Der Bundesrat verweist auf bestehende Instrumente wie Einladungs- und freihändige Verfahren, frühe Marktanalysen sowie Pilot- und Innovationsprojekte. Ergänzend bestehen Förderangebote wie Innosuisse oder GovTech. Aus Sicht vieler Startups bleiben diese Möglichkeiten jedoch punktuell und stark abhängig von einzelnen Beschaffungsstellen, statt systematisch eingesetzt zu werden.
Warum die Swiss Startup Association weiteren Handlungsbedarf sieht
Der Bundesrat anerkennt die Bedeutung innovationsfreundlicher Beschaffung, zieht daraus aber keine neuen Schlussfolgerungen. Der rechtliche Rahmen sei ausreichend, der Handlungsspielraum vorhanden. Für die Swiss Startup Association ist damit die Debatte nicht beendet, sondern eröffnet.
Für Startups ist fehlender Marktzugang kein abstraktes Problem, sondern ein konkretes Wachstumshemmnis. Zeit und Ressourcen, die in komplexe Verfahren investiert werden müssen, fehlen für Produktentwicklung, Markteintritt und Skalierung. Gerade in frühen Phasen wirken administrative und formale Hürden in der Beschaffung besonders stark.
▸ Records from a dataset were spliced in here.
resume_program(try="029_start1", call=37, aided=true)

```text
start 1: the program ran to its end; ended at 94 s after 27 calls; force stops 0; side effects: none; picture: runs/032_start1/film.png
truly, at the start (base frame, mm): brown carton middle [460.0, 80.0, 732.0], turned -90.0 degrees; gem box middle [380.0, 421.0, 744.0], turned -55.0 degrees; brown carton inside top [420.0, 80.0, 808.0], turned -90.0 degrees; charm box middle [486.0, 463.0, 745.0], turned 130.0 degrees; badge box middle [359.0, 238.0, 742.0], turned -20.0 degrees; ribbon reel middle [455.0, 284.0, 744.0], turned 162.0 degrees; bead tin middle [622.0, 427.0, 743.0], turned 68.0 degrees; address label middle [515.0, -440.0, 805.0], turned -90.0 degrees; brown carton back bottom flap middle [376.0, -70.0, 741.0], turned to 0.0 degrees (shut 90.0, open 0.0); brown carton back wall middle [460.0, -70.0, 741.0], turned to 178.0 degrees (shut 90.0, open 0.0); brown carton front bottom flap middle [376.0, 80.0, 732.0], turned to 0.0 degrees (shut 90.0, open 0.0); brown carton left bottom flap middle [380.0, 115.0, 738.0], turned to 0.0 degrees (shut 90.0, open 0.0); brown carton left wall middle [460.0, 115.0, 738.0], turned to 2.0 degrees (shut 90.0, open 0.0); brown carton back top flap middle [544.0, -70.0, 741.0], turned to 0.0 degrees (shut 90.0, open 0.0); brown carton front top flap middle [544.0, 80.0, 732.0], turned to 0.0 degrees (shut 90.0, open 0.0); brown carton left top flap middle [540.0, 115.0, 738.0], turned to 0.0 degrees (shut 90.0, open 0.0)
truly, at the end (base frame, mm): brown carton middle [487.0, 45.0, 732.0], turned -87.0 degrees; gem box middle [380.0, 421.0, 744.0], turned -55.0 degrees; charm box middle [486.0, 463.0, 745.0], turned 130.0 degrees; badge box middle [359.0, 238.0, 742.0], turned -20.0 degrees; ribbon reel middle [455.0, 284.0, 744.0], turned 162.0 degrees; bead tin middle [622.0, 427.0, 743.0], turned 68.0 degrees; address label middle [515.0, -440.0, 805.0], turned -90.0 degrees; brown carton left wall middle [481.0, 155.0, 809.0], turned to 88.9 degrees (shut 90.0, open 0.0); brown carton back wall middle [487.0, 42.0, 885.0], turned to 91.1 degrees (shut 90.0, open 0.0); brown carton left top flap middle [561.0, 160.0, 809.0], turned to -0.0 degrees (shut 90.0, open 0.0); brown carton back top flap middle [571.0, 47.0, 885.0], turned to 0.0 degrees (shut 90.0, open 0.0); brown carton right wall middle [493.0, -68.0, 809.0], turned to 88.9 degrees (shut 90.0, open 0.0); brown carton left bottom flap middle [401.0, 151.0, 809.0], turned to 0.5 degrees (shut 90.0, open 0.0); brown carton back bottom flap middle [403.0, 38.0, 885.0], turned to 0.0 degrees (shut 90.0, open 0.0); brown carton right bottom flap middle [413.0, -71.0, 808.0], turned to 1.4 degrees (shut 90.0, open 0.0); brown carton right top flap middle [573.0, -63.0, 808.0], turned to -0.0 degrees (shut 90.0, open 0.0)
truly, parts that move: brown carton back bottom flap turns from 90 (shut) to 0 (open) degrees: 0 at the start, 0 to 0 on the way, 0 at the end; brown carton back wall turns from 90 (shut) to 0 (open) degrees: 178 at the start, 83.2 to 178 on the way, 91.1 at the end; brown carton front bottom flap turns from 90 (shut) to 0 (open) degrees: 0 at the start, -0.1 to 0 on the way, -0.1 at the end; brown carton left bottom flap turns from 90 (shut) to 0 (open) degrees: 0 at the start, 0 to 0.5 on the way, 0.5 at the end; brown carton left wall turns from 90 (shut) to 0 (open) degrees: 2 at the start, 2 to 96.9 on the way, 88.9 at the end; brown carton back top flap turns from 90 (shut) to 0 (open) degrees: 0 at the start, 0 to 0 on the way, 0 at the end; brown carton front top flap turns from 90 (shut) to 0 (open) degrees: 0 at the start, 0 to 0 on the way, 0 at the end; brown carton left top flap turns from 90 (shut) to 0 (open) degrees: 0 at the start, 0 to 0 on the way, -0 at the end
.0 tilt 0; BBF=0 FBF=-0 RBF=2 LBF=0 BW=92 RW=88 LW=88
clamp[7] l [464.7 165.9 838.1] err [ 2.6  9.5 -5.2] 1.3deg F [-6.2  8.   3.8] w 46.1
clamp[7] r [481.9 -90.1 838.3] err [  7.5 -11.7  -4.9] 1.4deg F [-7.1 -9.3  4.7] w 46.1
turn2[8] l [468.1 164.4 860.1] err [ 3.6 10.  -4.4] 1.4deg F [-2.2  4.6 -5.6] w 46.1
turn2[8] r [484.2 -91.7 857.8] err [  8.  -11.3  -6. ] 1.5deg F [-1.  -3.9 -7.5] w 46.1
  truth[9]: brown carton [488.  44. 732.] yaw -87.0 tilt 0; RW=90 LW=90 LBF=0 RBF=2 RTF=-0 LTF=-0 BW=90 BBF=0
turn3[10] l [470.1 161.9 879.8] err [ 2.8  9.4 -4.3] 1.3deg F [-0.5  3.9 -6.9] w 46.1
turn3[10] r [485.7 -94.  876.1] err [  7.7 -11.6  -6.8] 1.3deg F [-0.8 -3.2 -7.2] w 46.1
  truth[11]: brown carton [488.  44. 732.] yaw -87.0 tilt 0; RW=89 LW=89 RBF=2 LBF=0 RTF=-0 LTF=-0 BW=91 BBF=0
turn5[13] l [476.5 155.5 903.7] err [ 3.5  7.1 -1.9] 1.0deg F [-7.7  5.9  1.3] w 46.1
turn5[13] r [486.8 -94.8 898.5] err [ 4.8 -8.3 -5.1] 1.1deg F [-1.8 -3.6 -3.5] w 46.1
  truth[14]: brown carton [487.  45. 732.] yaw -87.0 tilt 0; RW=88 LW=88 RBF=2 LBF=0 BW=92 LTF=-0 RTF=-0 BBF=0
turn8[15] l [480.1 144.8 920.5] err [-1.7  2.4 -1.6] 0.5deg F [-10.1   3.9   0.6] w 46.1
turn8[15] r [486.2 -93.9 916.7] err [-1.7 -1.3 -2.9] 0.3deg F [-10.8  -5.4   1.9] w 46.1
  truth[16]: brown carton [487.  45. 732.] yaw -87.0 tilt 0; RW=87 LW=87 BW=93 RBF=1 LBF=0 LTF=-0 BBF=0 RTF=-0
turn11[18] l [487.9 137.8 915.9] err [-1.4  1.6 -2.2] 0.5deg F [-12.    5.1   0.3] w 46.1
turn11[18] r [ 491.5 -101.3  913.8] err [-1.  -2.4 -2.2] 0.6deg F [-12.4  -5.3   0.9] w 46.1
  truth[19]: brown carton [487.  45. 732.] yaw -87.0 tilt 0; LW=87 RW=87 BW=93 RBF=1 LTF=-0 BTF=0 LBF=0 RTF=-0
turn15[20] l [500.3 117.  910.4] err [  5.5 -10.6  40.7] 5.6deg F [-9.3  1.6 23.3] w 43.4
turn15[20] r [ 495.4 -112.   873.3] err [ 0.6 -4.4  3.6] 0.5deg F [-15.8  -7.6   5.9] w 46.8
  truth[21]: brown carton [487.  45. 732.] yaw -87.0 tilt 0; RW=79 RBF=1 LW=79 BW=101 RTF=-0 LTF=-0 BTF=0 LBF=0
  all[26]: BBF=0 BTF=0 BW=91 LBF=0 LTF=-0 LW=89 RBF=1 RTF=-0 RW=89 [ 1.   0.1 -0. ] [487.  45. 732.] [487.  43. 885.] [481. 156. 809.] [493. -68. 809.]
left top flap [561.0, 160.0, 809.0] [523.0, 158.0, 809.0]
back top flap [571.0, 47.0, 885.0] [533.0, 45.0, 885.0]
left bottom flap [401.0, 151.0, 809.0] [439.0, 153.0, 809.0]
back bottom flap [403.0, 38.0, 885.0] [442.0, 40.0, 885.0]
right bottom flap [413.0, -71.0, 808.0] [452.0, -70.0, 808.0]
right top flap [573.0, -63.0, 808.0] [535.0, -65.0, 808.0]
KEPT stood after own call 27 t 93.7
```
Unser Ziel ist kein Systembruch, sondern eine konsequentere Nutzung der bestehenden Möglichkeiten. Öffentliche Beschaffung sollte nicht nur effizient abgewickelt, sondern strategisch eingesetzt werden. Eine innovationsorientierte Beschaffung stärkt Startups, erhöht die technologische Wettbewerbsfähigkeit und sichert langfristig Wertschöpfung in der Schweiz. Als Swiss Startup Association werden wir diesen Dialog mit Politik und Verwaltung weiterhin aktiv führen.